Moving window techniques to model shock wave propagation using the concurrent atomistic–continuum method

Abstract

Atomistic methods have successfully modeled different aspects of shock wave propagation in materials over the past several decades, but they suffer from limitations which restrict the total runtime and system size. Multiscale methods have been able to increase the length and time scales that can be modeled but employing such schemes to simulate wave propagation and evolution through engineering-scale domains is an active area of research. In this work, we develop two distinct moving window approaches within a Concurrent Atomistic–Continuum (CAC) framework to model shock wave propagation through a one-dimensional monatomic chain. In the first method, the entire CAC system travels with the shock in a conveyor fashion and maintains the shock front in the middle of the overall domain. In the second method, the atomistic region follows the shock by the simultaneous coarsening and refinement of the continuum regions. The CAC and moving window frameworks are verified through dispersion relation studies and phonon wave packet tests.

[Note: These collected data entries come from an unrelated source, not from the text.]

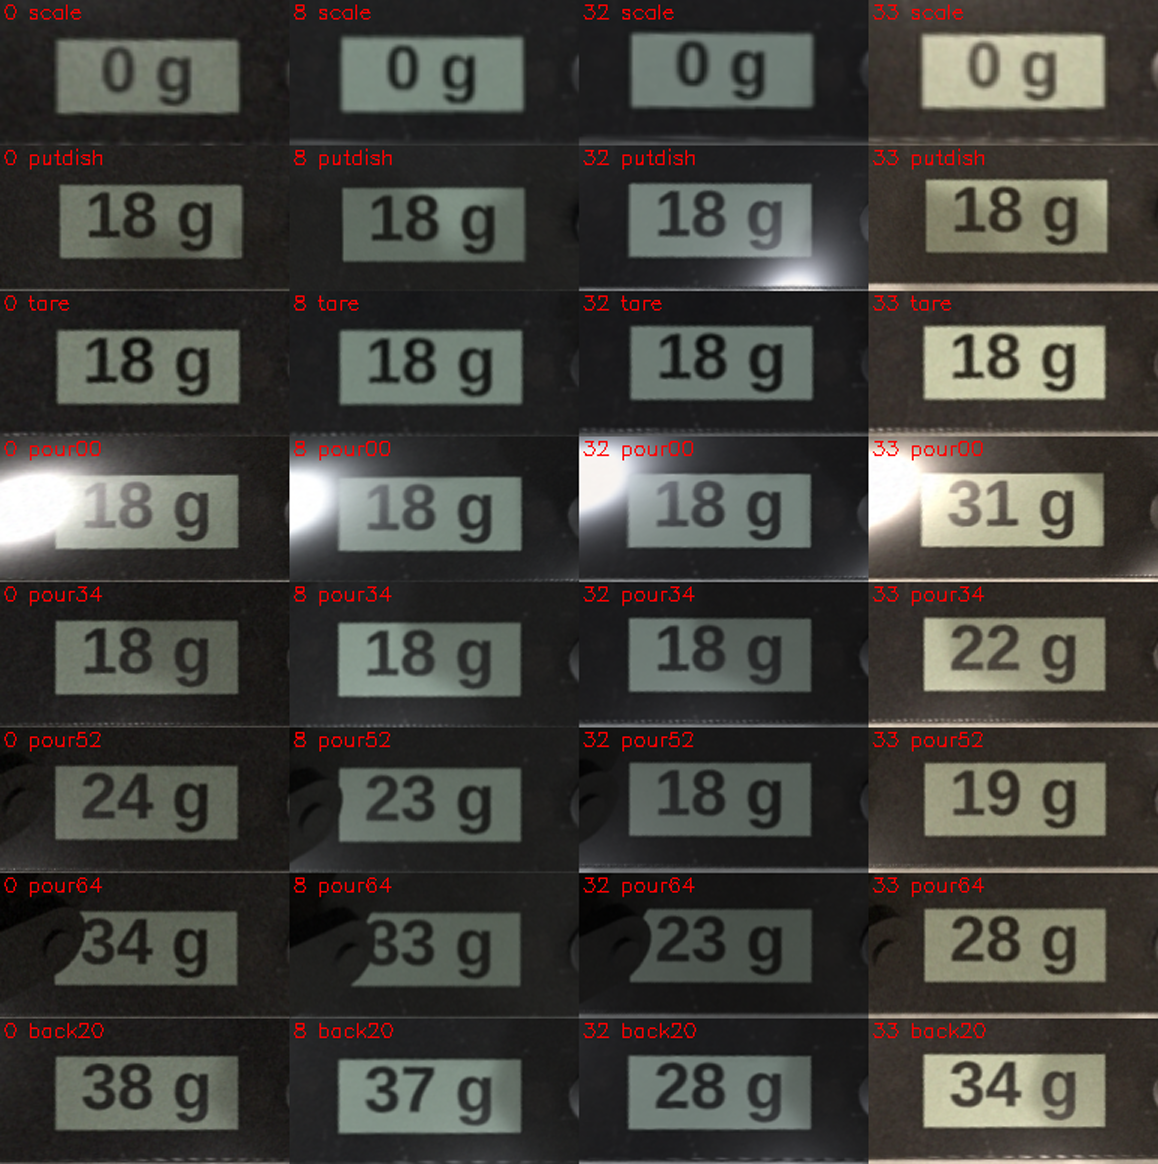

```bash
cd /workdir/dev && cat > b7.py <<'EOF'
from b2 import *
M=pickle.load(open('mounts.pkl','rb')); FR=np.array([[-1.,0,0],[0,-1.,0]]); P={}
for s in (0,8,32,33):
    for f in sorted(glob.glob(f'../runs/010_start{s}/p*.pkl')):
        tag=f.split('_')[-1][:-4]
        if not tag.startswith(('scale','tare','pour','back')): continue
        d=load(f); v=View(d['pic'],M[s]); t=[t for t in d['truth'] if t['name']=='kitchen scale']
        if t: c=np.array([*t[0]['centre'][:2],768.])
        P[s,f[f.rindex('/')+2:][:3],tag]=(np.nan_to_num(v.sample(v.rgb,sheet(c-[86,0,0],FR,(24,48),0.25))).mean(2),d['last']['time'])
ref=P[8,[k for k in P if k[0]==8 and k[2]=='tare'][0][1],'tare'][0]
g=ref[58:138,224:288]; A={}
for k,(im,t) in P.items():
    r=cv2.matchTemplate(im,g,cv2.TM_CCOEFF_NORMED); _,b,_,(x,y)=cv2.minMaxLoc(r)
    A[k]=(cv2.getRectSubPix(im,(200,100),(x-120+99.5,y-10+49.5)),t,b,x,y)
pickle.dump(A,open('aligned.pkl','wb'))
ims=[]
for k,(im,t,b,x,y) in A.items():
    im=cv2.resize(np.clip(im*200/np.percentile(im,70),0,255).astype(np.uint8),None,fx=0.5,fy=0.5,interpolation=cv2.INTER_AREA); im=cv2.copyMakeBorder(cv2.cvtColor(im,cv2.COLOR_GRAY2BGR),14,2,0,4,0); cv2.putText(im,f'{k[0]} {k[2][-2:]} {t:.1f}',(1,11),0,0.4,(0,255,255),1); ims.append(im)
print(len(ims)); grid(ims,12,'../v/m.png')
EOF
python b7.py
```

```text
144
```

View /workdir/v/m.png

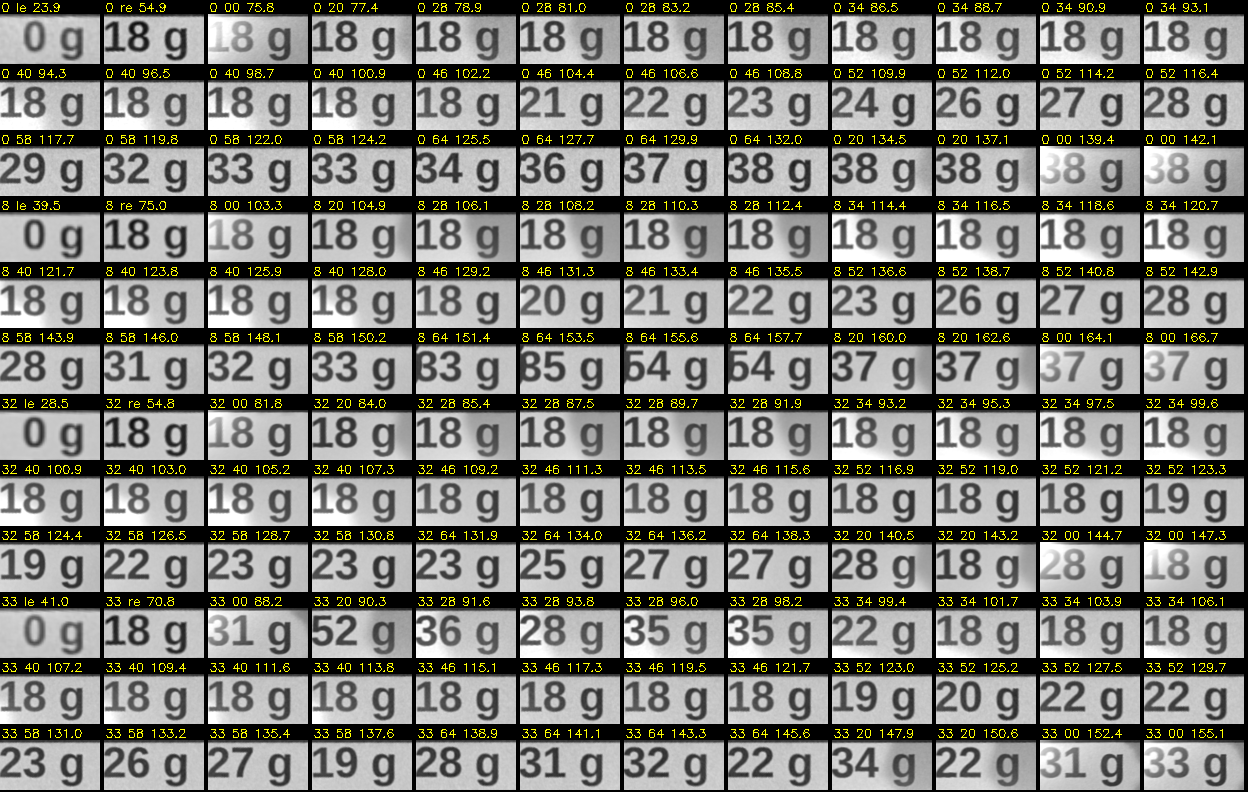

We achieve good agreement between the simulated shock velocities and the values obtained from theory with the conveyor technique, while the coarsen-refine technique allows us to follow the propagating wave front through a large-scale domain. This work showcases the ability of the CAC method to accurately simulate propagating shocks and also demonstrates how a moving window technique can be used in a multiscale framework to study highly nonlinear, transient phenomena.